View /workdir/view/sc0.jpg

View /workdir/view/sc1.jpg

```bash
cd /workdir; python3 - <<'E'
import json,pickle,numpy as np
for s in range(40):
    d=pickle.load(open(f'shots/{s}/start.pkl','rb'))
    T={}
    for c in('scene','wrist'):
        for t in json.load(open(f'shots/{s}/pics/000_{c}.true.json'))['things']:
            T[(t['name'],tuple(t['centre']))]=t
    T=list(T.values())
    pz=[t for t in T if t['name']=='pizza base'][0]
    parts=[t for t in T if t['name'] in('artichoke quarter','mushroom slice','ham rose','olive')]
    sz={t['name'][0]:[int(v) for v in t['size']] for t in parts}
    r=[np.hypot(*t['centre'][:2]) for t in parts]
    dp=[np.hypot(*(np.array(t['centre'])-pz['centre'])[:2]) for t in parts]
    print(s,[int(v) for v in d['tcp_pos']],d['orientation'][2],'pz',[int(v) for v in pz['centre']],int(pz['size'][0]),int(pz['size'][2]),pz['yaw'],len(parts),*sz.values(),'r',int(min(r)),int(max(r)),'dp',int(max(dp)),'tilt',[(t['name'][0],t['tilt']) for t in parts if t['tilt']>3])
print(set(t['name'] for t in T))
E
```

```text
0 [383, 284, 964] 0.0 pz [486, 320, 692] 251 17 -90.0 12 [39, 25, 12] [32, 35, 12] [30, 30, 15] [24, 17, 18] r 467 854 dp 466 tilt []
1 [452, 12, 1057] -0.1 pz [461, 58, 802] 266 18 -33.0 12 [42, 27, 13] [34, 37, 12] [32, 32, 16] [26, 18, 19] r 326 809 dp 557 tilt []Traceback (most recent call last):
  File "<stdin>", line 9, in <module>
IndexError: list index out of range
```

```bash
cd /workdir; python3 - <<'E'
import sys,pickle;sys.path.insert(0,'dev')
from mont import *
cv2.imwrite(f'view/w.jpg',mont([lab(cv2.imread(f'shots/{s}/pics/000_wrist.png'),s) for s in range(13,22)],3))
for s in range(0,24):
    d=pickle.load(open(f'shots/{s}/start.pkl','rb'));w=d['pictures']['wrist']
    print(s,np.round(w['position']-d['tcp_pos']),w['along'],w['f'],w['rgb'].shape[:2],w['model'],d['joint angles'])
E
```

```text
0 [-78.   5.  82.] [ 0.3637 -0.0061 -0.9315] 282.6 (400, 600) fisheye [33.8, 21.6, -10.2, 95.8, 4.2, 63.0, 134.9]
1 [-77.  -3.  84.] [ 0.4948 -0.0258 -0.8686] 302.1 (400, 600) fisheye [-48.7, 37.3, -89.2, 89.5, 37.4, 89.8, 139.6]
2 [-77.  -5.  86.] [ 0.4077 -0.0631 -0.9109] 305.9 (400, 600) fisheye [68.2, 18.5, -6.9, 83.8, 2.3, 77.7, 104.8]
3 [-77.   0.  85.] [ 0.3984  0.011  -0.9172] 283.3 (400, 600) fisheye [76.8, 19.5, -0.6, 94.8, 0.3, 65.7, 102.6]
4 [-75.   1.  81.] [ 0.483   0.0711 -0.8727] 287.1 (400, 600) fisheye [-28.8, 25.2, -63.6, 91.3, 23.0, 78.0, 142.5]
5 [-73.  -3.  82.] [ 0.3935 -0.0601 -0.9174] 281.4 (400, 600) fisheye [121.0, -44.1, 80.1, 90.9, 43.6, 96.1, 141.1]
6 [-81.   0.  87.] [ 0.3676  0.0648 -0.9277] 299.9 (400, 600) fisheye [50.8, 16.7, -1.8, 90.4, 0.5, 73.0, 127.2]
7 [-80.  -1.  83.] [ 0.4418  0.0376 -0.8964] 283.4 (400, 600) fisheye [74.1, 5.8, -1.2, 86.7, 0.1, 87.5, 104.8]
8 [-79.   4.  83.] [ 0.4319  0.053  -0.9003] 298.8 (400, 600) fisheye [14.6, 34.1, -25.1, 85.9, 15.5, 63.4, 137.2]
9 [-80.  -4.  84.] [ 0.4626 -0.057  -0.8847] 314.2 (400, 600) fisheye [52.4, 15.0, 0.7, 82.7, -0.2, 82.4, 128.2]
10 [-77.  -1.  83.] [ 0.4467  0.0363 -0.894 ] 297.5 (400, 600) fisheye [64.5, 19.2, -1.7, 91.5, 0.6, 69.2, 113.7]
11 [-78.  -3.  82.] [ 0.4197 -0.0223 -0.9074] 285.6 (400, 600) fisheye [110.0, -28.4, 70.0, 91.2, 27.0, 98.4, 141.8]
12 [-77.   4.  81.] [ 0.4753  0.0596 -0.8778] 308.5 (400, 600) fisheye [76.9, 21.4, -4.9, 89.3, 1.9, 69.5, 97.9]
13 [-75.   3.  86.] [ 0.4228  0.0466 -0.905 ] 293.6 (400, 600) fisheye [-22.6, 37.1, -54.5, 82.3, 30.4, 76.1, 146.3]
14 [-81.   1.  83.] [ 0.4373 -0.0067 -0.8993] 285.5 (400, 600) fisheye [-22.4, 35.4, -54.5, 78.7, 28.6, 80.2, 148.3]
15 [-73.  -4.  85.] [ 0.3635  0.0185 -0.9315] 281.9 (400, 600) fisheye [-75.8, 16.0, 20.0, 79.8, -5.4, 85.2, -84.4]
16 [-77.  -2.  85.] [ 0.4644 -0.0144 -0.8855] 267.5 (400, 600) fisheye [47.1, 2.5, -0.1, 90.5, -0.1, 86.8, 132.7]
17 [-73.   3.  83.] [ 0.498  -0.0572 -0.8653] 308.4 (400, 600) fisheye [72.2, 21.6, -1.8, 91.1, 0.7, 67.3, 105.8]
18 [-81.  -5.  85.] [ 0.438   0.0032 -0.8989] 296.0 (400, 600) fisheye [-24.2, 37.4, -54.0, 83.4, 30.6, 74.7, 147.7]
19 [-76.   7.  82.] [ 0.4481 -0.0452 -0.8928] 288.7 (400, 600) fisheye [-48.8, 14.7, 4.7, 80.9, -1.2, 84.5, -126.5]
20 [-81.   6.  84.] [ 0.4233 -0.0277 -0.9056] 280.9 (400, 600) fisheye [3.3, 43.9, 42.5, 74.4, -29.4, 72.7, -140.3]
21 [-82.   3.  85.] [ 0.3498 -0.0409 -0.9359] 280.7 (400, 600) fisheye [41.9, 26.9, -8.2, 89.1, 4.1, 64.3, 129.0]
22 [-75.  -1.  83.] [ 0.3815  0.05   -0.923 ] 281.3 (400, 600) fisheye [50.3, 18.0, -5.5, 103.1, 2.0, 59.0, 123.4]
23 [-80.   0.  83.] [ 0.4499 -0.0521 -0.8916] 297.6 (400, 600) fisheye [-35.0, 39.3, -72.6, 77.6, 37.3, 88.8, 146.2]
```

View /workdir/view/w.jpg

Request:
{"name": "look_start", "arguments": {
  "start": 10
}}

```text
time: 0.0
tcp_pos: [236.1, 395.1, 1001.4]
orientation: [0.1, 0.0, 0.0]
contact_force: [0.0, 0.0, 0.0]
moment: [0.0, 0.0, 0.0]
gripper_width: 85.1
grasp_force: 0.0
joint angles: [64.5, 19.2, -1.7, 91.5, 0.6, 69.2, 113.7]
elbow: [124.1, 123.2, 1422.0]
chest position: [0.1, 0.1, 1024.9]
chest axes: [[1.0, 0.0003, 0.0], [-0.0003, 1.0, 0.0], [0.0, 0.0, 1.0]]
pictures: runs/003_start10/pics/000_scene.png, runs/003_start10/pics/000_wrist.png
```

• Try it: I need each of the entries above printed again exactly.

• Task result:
View /workdir/view/sc0.jpg

View /workdir/view/sc1.jpg

```bash
cd /workdir; python3 - <<'E'
import json,pickle,numpy as np
for s in range(40):
    d=pickle.load(open(f'shots/{s}/start.pkl','rb'))
    T={}
    for c in('scene','wrist'):
        for t in json.load(open(f'shots/{s}/pics/000_{c}.true.json'))['things']:
            T[(t['name'],tuple(t['centre']))]=t
    T=list(T.values())
    pz=[t for t in T if t['name']=='pizza base'][0]
    parts=[t for t in T if t['name'] in('artichoke quarter','mushroom slice','ham rose','olive')]
    sz={t['name'][0]:[int(v) for v in t['size']] for t in parts}
    r=[np.hypot(*t['centre'][:2]) for t in parts]
    dp=[np.hypot(*(np.array(t['centre'])-pz['centre'])[:2]) for t in parts]
    print(s,[int(v) for v in d['tcp_pos']],d['orientation'][2],'pz',[int(v) for v in pz['centre']],int(pz['size'][0]),int(pz['size'][2]),pz['yaw'],len(parts),*sz.values(),'r',int(min(r)),int(max(r)),'dp',int(max(dp)),'tilt',[(t['name'][0],t['tilt']) for t in parts if t['tilt']>3])
print(set(t['name'] for t in T))
E
```

```text
0 [383, 284, 964] 0.0 pz [486, 320, 692] 251 17 -90.0 12 [39, 25, 12] [32, 35, 12] [30, 30, 15] [24, 17, 18] r 467 854 dp 466 tilt []
1 [452, 12, 1057] -0.1 pz [461, 58, 802] 266 18 -33.0 12 [42, 27, 13] [34, 37, 12] [32, 32, 16] [26, 18, 19] r 326 809 dp 557 tilt []Traceback (most recent call last):
  File "<stdin>", line 9, in <module>
IndexError: list index out of range
```

```bash
cd /workdir; python3 - <<'E'
import sys,pickle;sys.path.insert(0,'dev')
from mont import *
cv2.imwrite(f'view/w.jpg',mont([lab(cv2.imread(f'shots/{s}/pics/000_wrist.png'),s) for s in range(13,22)],3))
for s in range(0,24):
    d=pickle.load(open(f'shots/{s}/start.pkl','rb'));w=d['pictures']['wrist']
    print(s,np.round(w['position']-d['tcp_pos']),w['along'],w['f'],w['rgb'].shape[:2],w['model'],d['joint angles'])
E
```

```text
0 [-78.   5.  82.] [ 0.3637 -0.0061 -0.9315] 282.6 (400, 600) fisheye [33.8, 21.6, -10.2, 95.8, 4.2, 63.0, 134.9]
1 [-77.  -3.  84.] [ 0.4948 -0.0258 -0.8686] 302.1 (400, 600) fisheye [-48.7, 37.3, -89.2, 89.5, 37.4, 89.8, 139.6]
2 [-77.  -5.  86.] [ 0.4077 -0.0631 -0.9109] 305.9 (400, 600) fisheye [68.2, 18.5, -6.9, 83.8, 2.3, 77.7, 104.8]
3 [-77.   0.  85.] [ 0.3984  0.011  -0.9172] 283.3 (400, 600) fisheye [76.8, 19.5, -0.6, 94.8, 0.3, 65.7, 102.6]
4 [-75.   1.  81.] [ 0.483   0.0711 -0.8727] 287.1 (400, 600) fisheye [-28.8, 25.2, -63.6, 91.3, 23.0, 78.0, 142.5]
5 [-73.  -3.  82.] [ 0.3935 -0.0601 -0.9174] 281.4 (400, 600) fisheye [121.0, -44.1, 80.1, 90.9, 43.6, 96.1, 141.1]
6 [-81.   0.  87.] [ 0.3676  0.0648 -0.9277] 299.9 (400, 600) fisheye [50.8, 16.7, -1.8, 90.4, 0.5, 73.0, 127.2]
7 [-80.  -1.  83.] [ 0.4418  0.0376 -0.8964] 283.4 (400, 600) fisheye [74.1, 5.8, -1.2, 86.7, 0.1, 87.5, 104.8]
8 [-79.   4.  83.] [ 0.4319  0.053  -0.9003] 298.8 (400, 600) fisheye [14.6, 34.1, -25.1, 85.9, 15.5, 63.4, 137.2]
9 [-80.  -4.  84.] [ 0.4626 -0.057  -0.8847] 314.2 (400, 600) fisheye [52.4, 15.0, 0.7, 82.7, -0.2, 82.4, 128.2]
10 [-77.  -1.  83.] [ 0.4467  0.0363 -0.894 ] 297.5 (400, 600) fisheye [64.5, 19.2, -1.7, 91.5, 0.6, 69.2, 113.7]
11 [-78.  -3.  82.] [ 0.4197 -0.0223 -0.9074] 285.6 (400, 600) fisheye [110.0, -28.4, 70.0, 91.2, 27.0, 98.4, 141.8]
12 [-77.   4.  81.] [ 0.4753  0.0596 -0.8778] 308.5 (400, 600) fisheye [76.9, 21.4, -4.9, 89.3, 1.9, 69.5, 97.9]
13 [-75.   3.  86.] [ 0.4228  0.0466 -0.905 ] 293.6 (400, 600) fisheye [-22.6, 37.1, -54.5, 82.3, 30.4, 76.1, 146.3]
14 [-81.   1.  83.] [ 0.4373 -0.0067 -0.8993] 285.5 (400, 600) fisheye [-22.4, 35.4, -54.5, 78.7, 28.6, 80.2, 148.3]
15 [-73.  -4.  85.] [ 0.3635  0.0185 -0.9315] 281.9 (400, 600) fisheye [-75.8, 16.0, 20.0, 79.8, -5.4, 85.2, -84.4]
16 [-77.  -2.  85.] [ 0.4644 -0.0144 -0.8855] 267.5 (400, 600) fisheye [47.1, 2.5, -0.1, 90.5, -0.1, 86.8, 132.7]
17 [-73.   3.  83.] [ 0.498  -0.0572 -0.8653] 308.4 (400, 600) fisheye [72.2, 21.6, -1.8, 91.1, 0.7, 67.3, 105.8]
18 [-81.  -5.  85.] [ 0.438   0.0032 -0.8989] 296.0 (400, 600) fisheye [-24.2, 37.4, -54.0, 83.4, 30.6, 74.7, 147.7]
19 [-76.   7.  82.] [ 0.4481 -0.0452 -0.8928] 288.7 (400, 600) fisheye [-48.8, 14.7, 4.7, 80.9, -1.2, 84.5, -126.5]
20 [-81.   6.  84.] [ 0.4233 -0.0277 -0.9056] 280.9 (400, 600) fisheye [3.3, 43.9, 42.5, 74.4, -29.4, 72.7, -140.3]
21 [-82.   3.  85.] [ 0.3498 -0.0409 -0.9359] 280.7 (400, 600) fisheye [41.9, 26.9, -8.2, 89.1, 4.1, 64.3, 129.0]
22 [-75.  -1.  83.] [ 0.3815  0.05   -0.923 ] 281.3 (400, 600) fisheye [50.3, 18.0, -5.5, 103.1, 2.0, 59.0, 123.4]
23 [-80.   0.  83.] [ 0.4499 -0.0521 -0.8916] 297.6 (400, 600) fisheye [-35.0, 39.3, -72.6, 77.6, 37.3, 88.8, 146.2]
```

View /workdir/view/w.jpg

Request:
{"name": "look_start", "arguments": {
  "start": 10
}}

```text
time: 0.0
tcp_pos: [236.1, 395.1, 1001.4]
orientation: [0.1, 0.0, 0.0]
contact_force: [0.0, 0.0, 0.0]
moment: [0.0, 0.0, 0.0]
gripper_width: 85.1
grasp_force: 0.0
joint angles: [64.5, 19.2, -1.7, 91.5, 0.6, 69.2, 113.7]
elbow: [124.1, 123.2, 1422.0]
chest position: [0.1, 0.1, 1024.9]
chest axes: [[1.0, 0.0003, 0.0], [-0.0003, 1.0, 0.0], [0.0, 0.0, 1.0]]
pictures: runs/003_start10/pics/000_scene.png, runs/003_start10/pics/000_wrist.png
```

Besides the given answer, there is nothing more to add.